POSTED June 01, 2021

Flourish with Food: The Med Approach to Meat & Sweets

By Mary Lynne Hixson, MA, RD

Flourish with Food: The Med Approach to Meat & Sweets

Last month, Flourish with Food focused on the Mediterranean Diet (Med approach). It’s important to remember…. it’s an overall healthy way of eating that reflects the common eating pattern of people living in the Mediterranean region.   

Oldways, a food and nutrition nonprofit, created the Mediterranean Diet Pyramid for visual guidance on the region’s foods and how often they’re eaten.  

The pyramid’s foundation includes vegetables, fruits, beans, nuts and healthy fats. These core foods are encouraged to be eaten daily.  Meats and sweets are at the tippy top of the pyramid.

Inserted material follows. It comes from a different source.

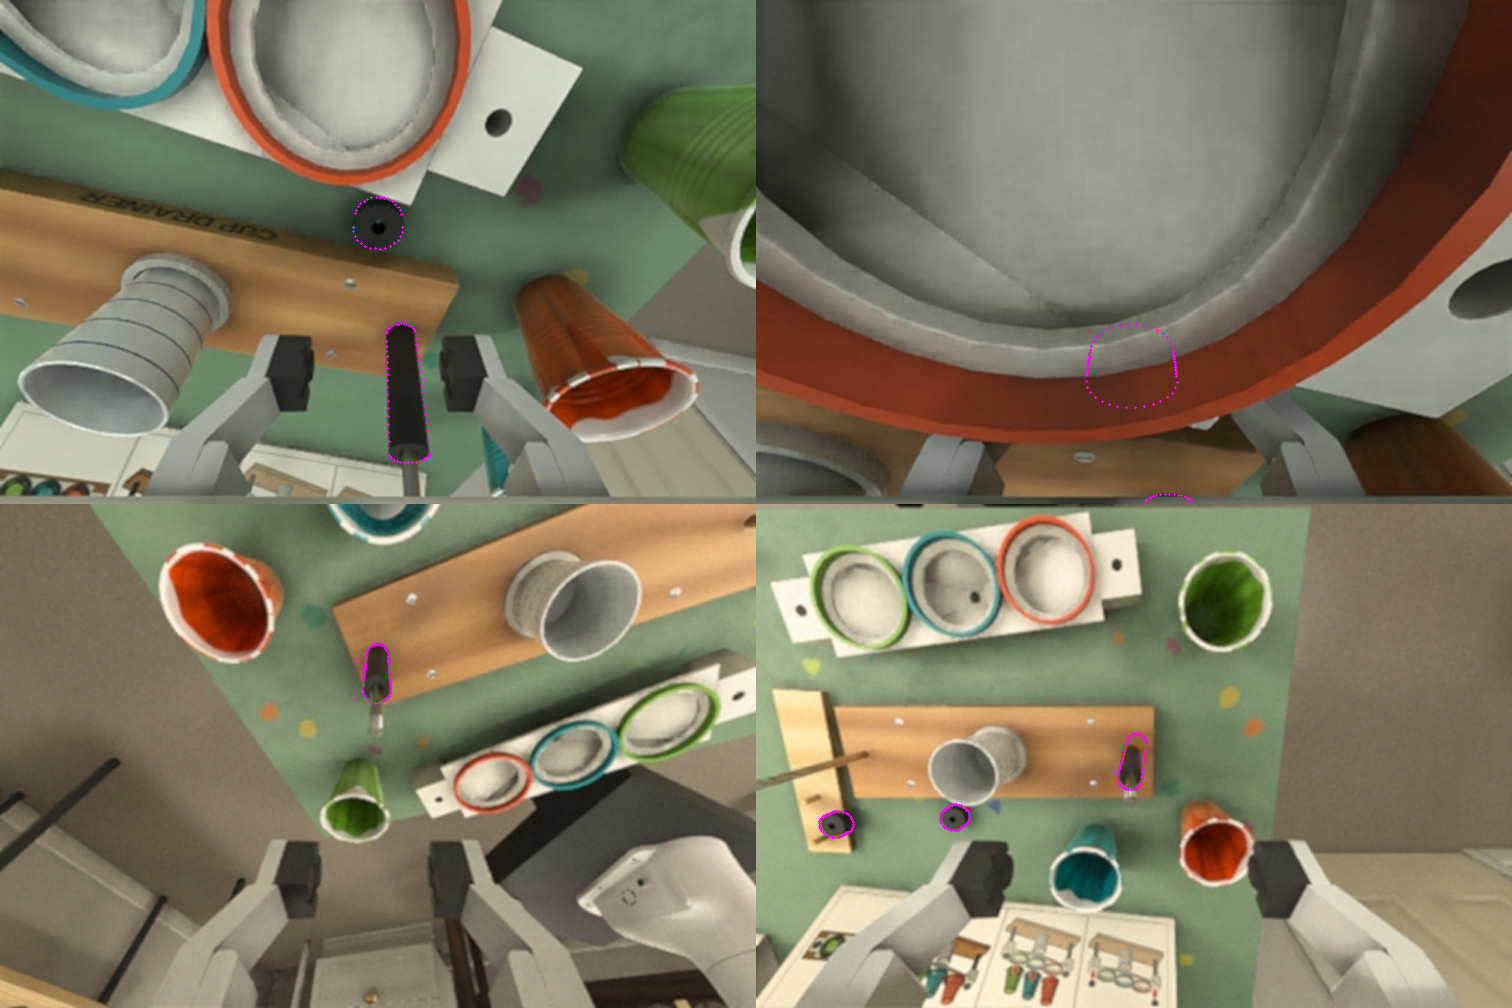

Meats and sweets are eaten less often or sometimes.  How does one quantify less often and sometimes?  A good question for which there is no easy answer.  The place to begin is a personal reflection on how often a food is eaten, considering all meals and snacks in a usual week. Secondly, reflect on the amount eaten. The how often and how much exercise.

Let’s look at meat first.  For clarity, meat includes beef, pork and lamb. If eaten 3-4 times a week, less often can mean 1-2 times a week. A cooked portion is “small”, 3 ounces or less (size of typical chicken thigh). Lean cuts of meat are common. While heart healthy lean meats may be more expensive, a small amount goes further, reducing the actual cost per portion.

Meat can add a unique flavor to foods.  Rather than being the center of the meal, rethink meat as a flavoring ingredient or even a garnish:  few thin slices of lean beef on an entrée salad; small amount of diced meat in bean soup, casseroles, stir fry, vegetable side or cold pasta salad. 

Few ideas to reduce meat:  

  1. Use ½ the listed amount of meat in a recipe.
  2. Build shish kebabs with mostly vegetables. 
  3. Add as a minor ingredient to pasta sauce bulked up with mushrooms.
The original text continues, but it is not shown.